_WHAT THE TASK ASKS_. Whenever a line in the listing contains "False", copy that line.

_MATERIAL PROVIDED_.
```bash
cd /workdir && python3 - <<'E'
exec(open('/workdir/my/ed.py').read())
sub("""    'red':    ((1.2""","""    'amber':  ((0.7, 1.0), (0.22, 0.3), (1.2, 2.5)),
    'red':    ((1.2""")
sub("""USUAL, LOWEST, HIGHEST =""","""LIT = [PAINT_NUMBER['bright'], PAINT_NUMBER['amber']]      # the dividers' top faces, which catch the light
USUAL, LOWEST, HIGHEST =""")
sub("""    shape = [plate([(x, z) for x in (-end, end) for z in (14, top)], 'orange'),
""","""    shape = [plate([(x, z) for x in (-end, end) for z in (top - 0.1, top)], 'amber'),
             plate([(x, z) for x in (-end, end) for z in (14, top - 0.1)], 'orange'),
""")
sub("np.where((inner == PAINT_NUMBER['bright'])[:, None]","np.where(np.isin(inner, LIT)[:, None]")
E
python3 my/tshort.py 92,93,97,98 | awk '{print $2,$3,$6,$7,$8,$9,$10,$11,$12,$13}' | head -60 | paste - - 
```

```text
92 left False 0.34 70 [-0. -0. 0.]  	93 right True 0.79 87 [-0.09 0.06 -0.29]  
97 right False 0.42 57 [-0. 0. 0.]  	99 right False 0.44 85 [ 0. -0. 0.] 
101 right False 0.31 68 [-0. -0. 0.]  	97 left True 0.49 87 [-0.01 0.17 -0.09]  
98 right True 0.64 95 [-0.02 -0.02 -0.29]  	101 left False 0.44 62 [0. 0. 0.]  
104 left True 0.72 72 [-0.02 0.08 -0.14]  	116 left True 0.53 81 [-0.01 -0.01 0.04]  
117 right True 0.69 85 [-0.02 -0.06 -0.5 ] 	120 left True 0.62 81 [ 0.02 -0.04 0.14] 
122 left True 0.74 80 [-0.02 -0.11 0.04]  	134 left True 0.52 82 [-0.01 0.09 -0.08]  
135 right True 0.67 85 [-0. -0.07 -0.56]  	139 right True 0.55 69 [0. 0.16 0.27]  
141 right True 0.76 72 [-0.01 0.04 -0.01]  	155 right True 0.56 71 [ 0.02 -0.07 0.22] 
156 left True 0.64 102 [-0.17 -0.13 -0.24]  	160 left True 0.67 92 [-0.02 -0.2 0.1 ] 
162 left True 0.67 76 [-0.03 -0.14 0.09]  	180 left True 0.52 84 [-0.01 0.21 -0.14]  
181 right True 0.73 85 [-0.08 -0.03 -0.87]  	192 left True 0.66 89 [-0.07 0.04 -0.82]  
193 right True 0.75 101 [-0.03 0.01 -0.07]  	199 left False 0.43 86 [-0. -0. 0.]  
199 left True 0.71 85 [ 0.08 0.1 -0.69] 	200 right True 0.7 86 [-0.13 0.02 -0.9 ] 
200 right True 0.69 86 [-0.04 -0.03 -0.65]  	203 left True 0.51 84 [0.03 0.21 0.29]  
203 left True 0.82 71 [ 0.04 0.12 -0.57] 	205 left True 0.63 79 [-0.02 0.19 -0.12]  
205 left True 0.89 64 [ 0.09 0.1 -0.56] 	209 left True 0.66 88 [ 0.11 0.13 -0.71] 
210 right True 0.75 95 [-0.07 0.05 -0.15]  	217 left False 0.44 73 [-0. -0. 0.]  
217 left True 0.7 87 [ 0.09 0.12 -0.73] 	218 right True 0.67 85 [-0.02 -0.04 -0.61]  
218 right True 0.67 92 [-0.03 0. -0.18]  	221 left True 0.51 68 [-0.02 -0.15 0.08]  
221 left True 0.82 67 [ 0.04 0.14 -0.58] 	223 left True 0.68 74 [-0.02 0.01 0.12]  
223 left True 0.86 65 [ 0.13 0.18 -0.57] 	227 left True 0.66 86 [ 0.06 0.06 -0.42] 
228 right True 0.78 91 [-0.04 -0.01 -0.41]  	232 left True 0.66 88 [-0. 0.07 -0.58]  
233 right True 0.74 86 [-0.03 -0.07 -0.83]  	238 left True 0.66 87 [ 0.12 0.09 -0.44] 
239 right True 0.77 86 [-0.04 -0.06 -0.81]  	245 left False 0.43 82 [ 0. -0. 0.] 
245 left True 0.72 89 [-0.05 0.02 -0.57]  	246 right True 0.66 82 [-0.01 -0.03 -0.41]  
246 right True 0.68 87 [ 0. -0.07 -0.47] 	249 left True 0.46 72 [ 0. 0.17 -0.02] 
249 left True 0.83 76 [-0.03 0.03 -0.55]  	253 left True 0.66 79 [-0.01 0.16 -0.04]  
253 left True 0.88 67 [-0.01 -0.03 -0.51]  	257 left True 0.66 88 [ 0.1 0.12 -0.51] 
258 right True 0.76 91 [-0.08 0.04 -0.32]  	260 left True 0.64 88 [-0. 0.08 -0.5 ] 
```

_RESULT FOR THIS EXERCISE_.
92 left False 0.34 70 [-0. -0. 0.]  	93 right True 0.79 87 [-0.09 0.06 -0.29]  
97 right False 0.42 57 [-0. 0. 0.]  	99 right False 0.44 85 [ 0. -0. 0.] 
101 right False 0.31 68 [-0. -0. 0.]  	97 left True 0.49 87 [-0.01 0.17 -0.09]  
98 right True 0.64 95 [-0.02 -0.02 -0.29]  	101 left False 0.44 62 [0. 0. 0.]  
193 right True 0.75 101 [-0.03 0.01 -0.07]  	199 left False 0.43 86 [-0. -0. 0.]  
210 right True 0.75 95 [-0.07 0.05 -0.15]  	217 left False 0.44 73 [-0. -0. 0.]  
239 right True 0.77 86 [-0.04 -0.06 -0.81]  	245 left False 0.43 82 [ 0. -0. 0.] 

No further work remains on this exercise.